Other aspects of Chinese port investment along the MSR routes are discussed in the ECFR analysis. The authors of this paper suggest that “operating port terminals is a source of predictable and stable return on investment for Chinese conglomerates…” This characteristic of profitability provides an incentive for investing directly in port development projects, and also into port and terminal operations and management. Port and terminal management is a prominent feature in Hambantota and Colombo, Gwadar, Djibouti and Piraeus.

During 2016 and 2017 there was a surge in Chinese companies acquiring equity stakes in port management companies around the world. Some were within the MSR as usually defined, while others were elsewhere. Among notable investments of this type were Rotterdam container terminal, container terminals in Valencia and Bilbao, Vado Ligure and Khalifa Port.

Implied consequences

Strategic objectives are sometimes deduced, anticipating use of ports for naval activities related to security operations.
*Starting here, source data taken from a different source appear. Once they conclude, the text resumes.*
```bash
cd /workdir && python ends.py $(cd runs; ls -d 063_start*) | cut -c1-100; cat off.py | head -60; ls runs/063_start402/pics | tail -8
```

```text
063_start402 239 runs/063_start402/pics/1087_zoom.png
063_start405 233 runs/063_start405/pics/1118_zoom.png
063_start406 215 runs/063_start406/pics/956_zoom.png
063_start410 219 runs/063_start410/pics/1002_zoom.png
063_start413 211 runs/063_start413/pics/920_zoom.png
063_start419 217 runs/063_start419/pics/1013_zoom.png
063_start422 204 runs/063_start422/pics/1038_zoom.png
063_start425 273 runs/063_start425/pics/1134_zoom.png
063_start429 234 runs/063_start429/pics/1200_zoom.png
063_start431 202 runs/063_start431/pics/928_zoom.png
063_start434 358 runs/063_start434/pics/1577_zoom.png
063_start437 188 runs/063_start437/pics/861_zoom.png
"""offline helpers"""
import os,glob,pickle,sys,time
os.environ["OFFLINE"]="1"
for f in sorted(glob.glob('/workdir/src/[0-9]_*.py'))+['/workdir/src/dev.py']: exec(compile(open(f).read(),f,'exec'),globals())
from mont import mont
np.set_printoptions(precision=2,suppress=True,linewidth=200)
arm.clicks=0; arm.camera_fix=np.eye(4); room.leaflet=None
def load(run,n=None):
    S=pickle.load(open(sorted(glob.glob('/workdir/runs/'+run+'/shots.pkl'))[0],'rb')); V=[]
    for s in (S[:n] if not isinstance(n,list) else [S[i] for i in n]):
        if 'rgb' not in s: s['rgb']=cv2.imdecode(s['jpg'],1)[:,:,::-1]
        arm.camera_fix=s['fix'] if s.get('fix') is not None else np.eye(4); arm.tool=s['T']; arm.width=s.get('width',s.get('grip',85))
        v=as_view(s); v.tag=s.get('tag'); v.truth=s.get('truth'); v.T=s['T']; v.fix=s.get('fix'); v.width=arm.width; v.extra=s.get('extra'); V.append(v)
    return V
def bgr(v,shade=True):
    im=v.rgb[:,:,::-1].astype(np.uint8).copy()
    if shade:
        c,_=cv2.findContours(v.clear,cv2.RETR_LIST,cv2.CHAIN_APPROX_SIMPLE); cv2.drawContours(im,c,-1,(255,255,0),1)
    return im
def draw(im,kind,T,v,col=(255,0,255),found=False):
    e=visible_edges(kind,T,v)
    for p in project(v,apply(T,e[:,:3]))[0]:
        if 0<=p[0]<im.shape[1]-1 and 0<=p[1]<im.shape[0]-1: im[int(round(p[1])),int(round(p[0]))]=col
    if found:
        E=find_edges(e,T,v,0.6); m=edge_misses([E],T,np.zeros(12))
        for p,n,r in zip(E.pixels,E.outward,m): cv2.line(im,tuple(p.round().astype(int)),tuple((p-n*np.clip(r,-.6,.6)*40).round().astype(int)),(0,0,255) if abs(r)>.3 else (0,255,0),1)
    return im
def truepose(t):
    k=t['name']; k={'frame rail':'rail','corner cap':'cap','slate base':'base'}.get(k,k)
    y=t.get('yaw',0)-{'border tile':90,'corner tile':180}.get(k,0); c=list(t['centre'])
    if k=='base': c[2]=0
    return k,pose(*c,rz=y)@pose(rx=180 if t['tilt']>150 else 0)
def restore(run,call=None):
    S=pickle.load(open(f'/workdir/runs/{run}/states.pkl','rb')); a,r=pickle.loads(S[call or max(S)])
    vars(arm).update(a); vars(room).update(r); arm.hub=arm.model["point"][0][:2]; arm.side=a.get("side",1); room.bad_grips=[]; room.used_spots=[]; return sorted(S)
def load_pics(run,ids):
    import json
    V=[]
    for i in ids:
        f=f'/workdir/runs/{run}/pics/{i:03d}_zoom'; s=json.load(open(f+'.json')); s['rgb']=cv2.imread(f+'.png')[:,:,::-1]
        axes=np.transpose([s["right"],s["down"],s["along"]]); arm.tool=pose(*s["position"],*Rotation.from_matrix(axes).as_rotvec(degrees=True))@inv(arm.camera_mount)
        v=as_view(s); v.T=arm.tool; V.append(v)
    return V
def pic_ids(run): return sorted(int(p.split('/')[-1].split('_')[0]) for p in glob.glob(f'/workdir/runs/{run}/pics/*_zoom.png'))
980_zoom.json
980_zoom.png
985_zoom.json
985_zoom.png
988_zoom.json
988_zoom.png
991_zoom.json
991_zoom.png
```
There have been many suggestions that all three ports within the MSR reviewed above could become bases for the Chinese navy or, at least, could be used for this purpose in times of conflict.

Apart from brief visits by individual Chinese navy warships, a common practice in numerous ports around the world, evidence validating the theory has been limited. However, the CSIS study contends that “there is no question that the infrastructure is being created with dual-use purposes in mind”. The ECFR study concurs, suggesting that “it is…a matter of the right conditions being met rather than of whether China will proceed to build new ‘overseas logistical facilities’ for its navy”.

A concern for the international community and for the host country is the leverage potentially gained by China when it finances B&RI port and other infrastructure. Heavy indebtedness may enable more pressure to be exerted on the government of a B&RI partner, possibly resulting in economic dependency which could be exploited for strategic purposes. This perception has been seen to cause political unrest or, at least, opposition within host countries.

In one prominent case where debt became overwhelming, China acquired the assets. As already mentioned, Sri Lanka’s government has allowed ownership of Hambantota to be transferred to a Chinese state-owned company, which has acquired a controlling equity stake in the port and an extended operating lease.

Focusing on trade between China and the European Union, the ECFR study suggests that it is beneficial for Europe to create conditions for continuous growth in trade movements. However, the authors argue that Chinese investment in port infrastructure involves risks for recipient countries. A possible positive aspect is reducing the cost of trade for all parties. But a potential negative aspect in the long term may be Chinese companies’ ability to set prices and control the terms of economic exchange with trade partners (selecting business partners).

A shipowning dimension

One activity closely linked to the Maritime Silk Road is not usually discussed as part of the scheme, because it is not promoted as formally related. The China-owned fleet of merchant ships of all types – especially tankers, bulk carriers and container ships – has grown strongly over the past twelve months, following earlier rapid expansion. Many of these ships are employed on MSR trade routes, although not necessarily exclusively (as geographically flexible patterns are a feature of some vessels’ employment), while others are employed on associated routes.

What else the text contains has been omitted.